CPChain is specifically looking at localized side chains to collect data and then publish blocks to the main chain. Nice implementation, so we expect to see some inherent side chain logic as well as an interchain transfer mechanism.
Pre-alpha and Private keys in this repo are for testing purpose(s). 1 commit, 1 branch, 1 contributor. Seems like a checkbox commit to me, but let’s ignore that for now and judge this based on the merits of its code.
Nothing exciting in utils.py.
In storage you can do either S3 (AWS) upload, or you can do IPFS upload. Nothing overly fancy in the CPChain code here, very straightforward.
So, general idea here currently is having a local wallet, using it to store data in IPFS/S3, and being able trade it.
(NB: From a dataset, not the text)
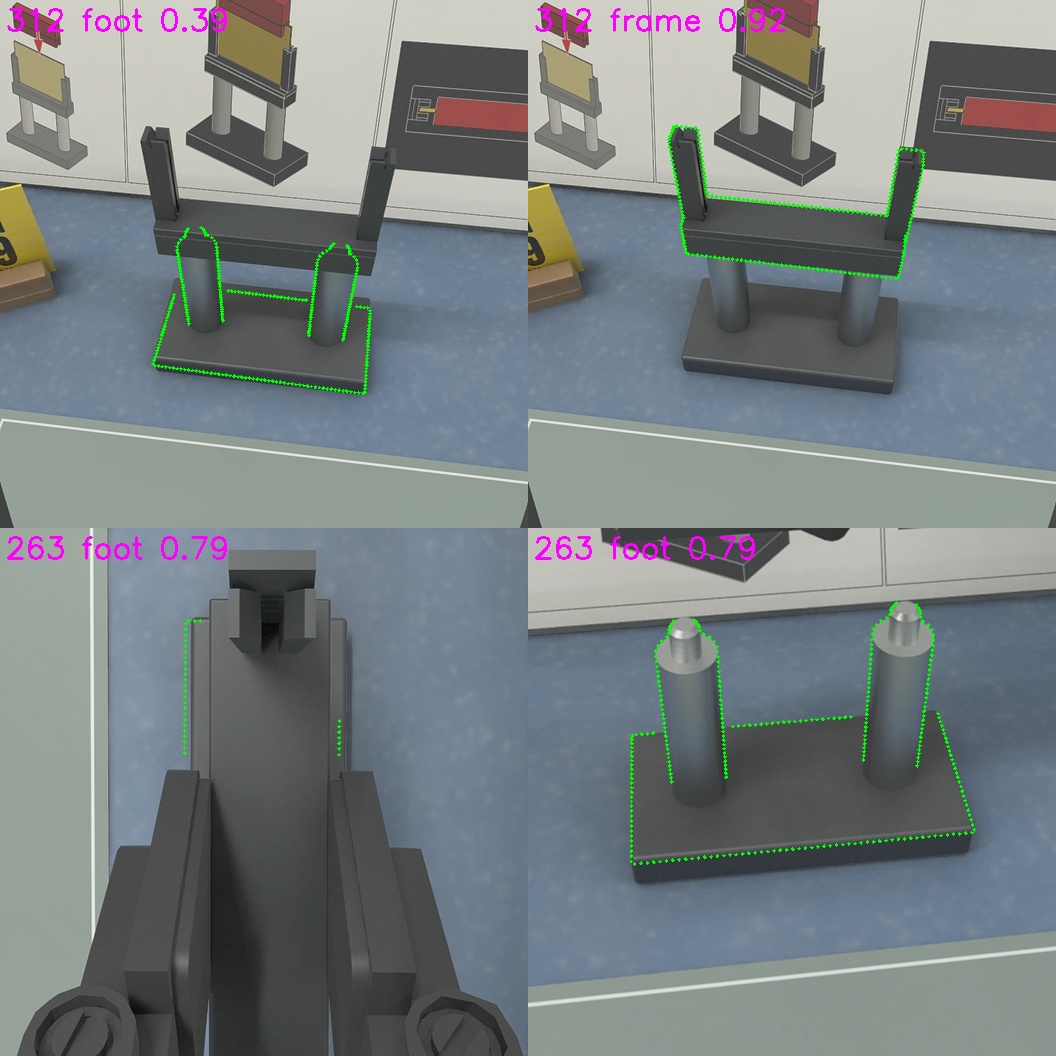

I’m guessing as part of an IOT data marketplace? So not the side chain or inter chain implementation. Let’s keep looking:
Nice wrappers for quite a few ciphers, RSA, AES, EC, ECPEM, and SHA256, good cryptographic utility functions, but again, nothing of real substance here.
Heh, good choice 😉
Let’s look at the wallet.
Using Qt, haven’t seen that in awhile. Rest of wallet code was the UI components, lots of work done, but nothing interesting.
To login, we send a json payload with the public key to login/ as a second step, then we send a nonce signed by our private key to confirm/, this then gives us a token. Seems a bit redundant, but nothing wrong here.
Publishing products sends our key and token (received earlier) and some basic meta details to product/publish, fairly straight forward JSON-RPC implementation.\
send_request in SellerchainClient, puts the secured data onto IPFS and adds a signed message to the proxy chain (shares the data between parties).
BuyerChain, will need to have a look at start_client, for now just getting a buyer payload and signing the message. update_buyer_db updates local storage.
SQLite being used for local storage.
Moving over to Proxy.
Default SSL communication, good to see. Just validating and passing messages between buyer and seller and keeping local storage. Nothing overly fancy.
Let’s look at market.
Using Django (Python framework), mostly just Django wrappers for basic API functions.
For now the blockchain is just using Ethereum.
CPChain Code Review Conclusion
Nothing impressive, but nothing bad. Very neutral about this. It is definitely a pre-alpha, basically a PoC, something I feel they should have had before they started raising funds. This isn’t a lot of work to accomplish so it would largely depend on how long they have been busy with this. I can’t think they have been busy with this for more than 1–2 months.
The other problem here is that this is just an IPFS marketplace backed in Ethereum, I’m not seeing any of their core system features? Where are they addressing scalability, or the real-time problems of blockchain? Where is the two layer hybrid consensus or lightweight side chain protocol?
No red flags, but nothing interesting.